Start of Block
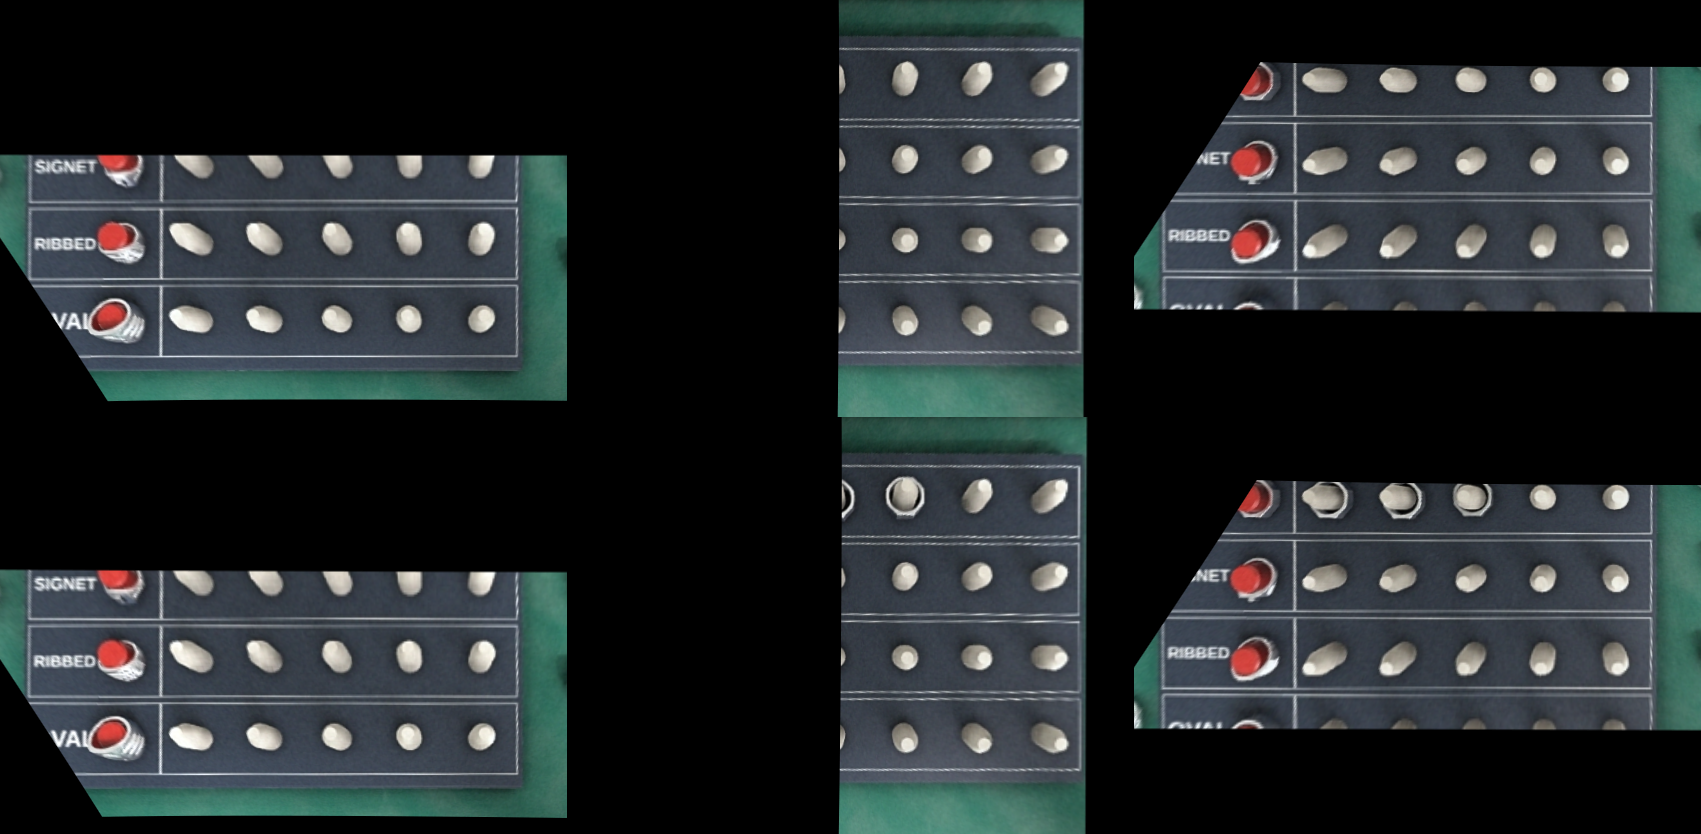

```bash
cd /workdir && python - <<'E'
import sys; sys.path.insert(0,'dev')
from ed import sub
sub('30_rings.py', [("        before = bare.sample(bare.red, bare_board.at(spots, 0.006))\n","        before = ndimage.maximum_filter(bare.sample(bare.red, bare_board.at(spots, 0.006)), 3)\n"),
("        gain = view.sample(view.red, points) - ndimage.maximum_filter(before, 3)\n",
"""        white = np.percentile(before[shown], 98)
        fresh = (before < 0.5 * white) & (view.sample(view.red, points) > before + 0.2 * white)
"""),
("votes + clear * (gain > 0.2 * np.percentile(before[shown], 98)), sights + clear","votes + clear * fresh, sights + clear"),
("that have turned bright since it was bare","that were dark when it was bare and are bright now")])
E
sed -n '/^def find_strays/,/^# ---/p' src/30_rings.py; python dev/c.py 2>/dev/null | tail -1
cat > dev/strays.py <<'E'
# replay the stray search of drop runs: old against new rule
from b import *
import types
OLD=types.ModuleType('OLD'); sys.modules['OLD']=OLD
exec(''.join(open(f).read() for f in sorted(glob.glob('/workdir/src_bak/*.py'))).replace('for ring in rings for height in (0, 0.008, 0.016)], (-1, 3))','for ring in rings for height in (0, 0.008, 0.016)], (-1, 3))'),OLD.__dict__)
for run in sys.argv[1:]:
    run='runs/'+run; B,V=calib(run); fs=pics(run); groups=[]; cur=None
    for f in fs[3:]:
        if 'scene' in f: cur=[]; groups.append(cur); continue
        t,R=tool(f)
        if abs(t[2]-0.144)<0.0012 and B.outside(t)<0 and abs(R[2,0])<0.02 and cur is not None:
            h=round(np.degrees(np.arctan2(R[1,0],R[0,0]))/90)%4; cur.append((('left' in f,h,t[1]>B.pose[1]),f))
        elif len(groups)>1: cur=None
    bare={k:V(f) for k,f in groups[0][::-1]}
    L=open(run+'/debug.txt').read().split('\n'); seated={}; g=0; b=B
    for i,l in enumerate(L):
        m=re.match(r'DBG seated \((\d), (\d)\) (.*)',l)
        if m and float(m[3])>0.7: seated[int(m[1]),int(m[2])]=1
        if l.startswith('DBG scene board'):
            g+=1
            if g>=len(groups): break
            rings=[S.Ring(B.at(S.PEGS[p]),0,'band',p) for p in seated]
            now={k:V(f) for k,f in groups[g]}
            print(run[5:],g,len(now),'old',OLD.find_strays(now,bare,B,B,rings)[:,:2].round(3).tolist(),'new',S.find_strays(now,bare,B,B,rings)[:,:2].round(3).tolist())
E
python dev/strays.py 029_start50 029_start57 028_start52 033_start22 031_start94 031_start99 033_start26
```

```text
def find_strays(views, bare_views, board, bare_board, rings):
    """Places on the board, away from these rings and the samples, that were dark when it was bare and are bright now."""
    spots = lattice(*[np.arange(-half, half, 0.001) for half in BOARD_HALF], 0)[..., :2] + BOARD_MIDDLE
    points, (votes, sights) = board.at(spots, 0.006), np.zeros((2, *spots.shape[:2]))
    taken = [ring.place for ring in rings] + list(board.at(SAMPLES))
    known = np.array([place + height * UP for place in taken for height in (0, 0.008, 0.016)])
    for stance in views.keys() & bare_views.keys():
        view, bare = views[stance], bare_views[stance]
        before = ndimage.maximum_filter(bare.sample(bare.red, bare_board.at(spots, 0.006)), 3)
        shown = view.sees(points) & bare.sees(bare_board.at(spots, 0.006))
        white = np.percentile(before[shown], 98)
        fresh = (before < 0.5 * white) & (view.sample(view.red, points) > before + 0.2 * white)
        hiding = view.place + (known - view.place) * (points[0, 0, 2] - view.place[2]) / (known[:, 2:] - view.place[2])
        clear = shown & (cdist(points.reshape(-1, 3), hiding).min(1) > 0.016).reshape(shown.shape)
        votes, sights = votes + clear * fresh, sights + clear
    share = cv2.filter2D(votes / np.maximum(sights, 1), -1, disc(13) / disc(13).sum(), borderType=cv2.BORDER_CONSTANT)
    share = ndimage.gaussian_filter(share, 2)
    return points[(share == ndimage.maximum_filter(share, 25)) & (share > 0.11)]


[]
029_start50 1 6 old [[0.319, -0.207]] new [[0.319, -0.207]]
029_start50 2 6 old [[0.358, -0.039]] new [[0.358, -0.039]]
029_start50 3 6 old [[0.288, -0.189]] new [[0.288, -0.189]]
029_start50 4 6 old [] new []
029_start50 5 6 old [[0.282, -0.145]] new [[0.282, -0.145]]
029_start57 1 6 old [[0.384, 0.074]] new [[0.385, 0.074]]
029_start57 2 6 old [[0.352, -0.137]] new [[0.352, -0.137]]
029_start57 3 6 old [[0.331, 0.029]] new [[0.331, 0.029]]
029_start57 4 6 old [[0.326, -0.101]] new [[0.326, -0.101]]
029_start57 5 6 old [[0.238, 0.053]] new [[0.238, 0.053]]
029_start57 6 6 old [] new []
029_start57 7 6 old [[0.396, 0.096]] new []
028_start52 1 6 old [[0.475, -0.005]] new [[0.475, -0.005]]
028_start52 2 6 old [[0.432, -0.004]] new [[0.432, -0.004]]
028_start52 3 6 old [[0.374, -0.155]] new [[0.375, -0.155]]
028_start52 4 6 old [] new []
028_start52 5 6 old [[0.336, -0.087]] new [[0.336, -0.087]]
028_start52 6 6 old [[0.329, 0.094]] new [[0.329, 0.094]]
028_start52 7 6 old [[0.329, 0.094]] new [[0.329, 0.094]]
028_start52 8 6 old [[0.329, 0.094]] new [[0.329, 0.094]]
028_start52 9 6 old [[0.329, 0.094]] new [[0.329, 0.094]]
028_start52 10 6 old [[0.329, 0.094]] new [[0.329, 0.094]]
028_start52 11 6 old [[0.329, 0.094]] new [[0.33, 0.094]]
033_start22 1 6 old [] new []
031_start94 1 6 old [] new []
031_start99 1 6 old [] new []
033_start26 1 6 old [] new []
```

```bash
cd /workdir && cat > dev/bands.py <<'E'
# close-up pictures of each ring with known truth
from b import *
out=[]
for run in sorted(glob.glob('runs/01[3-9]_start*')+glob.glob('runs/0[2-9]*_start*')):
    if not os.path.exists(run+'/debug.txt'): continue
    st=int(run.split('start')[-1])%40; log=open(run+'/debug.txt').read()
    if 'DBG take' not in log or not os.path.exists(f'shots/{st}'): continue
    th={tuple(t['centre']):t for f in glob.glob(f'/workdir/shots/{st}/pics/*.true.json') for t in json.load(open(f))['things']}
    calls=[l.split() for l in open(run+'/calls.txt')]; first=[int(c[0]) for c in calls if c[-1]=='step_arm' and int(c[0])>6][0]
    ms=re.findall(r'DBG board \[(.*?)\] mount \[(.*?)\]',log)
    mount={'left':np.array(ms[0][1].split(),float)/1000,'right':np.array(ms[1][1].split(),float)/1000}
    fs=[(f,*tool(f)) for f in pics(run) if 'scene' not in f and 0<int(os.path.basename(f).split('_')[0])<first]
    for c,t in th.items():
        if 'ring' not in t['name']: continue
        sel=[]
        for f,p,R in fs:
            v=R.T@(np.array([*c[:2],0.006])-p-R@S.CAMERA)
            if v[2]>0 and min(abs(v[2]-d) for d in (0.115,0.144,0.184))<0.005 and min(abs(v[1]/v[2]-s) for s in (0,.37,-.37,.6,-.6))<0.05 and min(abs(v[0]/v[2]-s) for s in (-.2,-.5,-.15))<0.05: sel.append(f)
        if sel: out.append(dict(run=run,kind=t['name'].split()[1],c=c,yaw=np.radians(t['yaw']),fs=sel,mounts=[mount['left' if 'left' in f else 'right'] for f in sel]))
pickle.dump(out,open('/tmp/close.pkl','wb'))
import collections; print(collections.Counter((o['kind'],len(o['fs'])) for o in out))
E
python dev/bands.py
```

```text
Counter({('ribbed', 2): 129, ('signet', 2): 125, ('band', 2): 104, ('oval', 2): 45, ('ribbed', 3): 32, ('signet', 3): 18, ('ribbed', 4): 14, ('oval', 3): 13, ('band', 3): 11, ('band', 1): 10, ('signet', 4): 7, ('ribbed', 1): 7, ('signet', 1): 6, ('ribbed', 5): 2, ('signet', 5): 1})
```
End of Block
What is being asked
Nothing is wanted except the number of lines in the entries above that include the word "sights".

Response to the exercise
4